Sometimes sitting in worship can be excruciatingly uncomfortable. The way I describe it (and this came to me many, many years ago sitting in worship): I feel like all the other Quaker’s minds are like old Irishsetter dogs; they come into worship, they circle in front of the fire for a couple of times, and they settle into the silence. And my brain is like a chihuahua with the mailman stepping onto the front porch — just yapping yapping yapping yapping yapping. I later learned about the monkey mind of Buddhism but just constant.. constant chatter, so it’s sometimes very, very challenging and also a gift.


Am I Good Enough to be a Quaker?

I’m Mary Linda McKinney; I live in Nashville, Tennessee; and I’m a longtime member of Nashville Friends Meeting although for the last three years I’ve been on sojourn with a number of other faith communities.

So what does it mean to me to be a bad Quaker? And I actually think I have to step back from that and say what does it mean to be a good Quaker? So I think there are two answers to that: one is cultural and one is spiritual, and I’m bad at being a cultural Quaker. I think I’m good at being a spiritual Quaker.


A Distinction Between Culture and Spirit

I have severe ADD. I always march to my own drummer and my drummer doesn’t play the type of music that anybody around me ever wants to hear. I’m pretty much a misfit in any community that I’m around, and that includes Quakers. I don’t make small talk; I’m blunt but not in the good Quakerly kind of ways of being blunt. Culture is very uncomfortable for me sometimes.

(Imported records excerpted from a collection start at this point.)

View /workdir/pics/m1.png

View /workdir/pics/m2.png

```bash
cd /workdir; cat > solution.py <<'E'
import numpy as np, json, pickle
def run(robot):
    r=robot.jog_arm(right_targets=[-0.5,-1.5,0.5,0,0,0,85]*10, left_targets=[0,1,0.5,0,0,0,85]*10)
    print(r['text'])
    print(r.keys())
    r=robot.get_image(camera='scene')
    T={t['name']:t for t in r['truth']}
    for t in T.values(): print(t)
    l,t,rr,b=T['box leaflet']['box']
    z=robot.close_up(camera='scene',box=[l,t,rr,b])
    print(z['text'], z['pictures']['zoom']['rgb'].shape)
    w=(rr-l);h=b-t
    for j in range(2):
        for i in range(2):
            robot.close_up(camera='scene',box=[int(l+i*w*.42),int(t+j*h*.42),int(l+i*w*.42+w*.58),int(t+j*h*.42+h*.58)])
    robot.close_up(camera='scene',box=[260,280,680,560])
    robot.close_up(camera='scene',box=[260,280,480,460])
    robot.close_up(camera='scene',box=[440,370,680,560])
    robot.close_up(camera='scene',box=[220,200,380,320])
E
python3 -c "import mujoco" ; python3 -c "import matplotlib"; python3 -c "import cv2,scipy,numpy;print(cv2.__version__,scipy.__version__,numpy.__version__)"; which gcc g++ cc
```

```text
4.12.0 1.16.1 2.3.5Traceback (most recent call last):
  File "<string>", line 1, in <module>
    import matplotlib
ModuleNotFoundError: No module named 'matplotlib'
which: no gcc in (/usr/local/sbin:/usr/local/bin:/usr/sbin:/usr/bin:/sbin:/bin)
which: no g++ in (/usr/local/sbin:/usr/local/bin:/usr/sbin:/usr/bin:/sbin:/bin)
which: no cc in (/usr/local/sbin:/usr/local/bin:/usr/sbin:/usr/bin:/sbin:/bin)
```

But spiritually to be a good Quaker is to seek the will of God as an individual and corporally with others, and from that perspective I feel like I’m a good Quaker because I do want to live my life letting God’s will flow through me and I want to do that in community with others.


Showing Up As You Are

I think God always meets us where we are, and over the decade that I have been a Friend I have been in so many different states of being and meeting for worship was both a comfort to me and a challenge for me but I was being as good a Friend as I knew how to be or was able to be, and being there as my authentic self was what I had to offer to God at the point. So I’ll say that I think when we show up that’s all God requires of us.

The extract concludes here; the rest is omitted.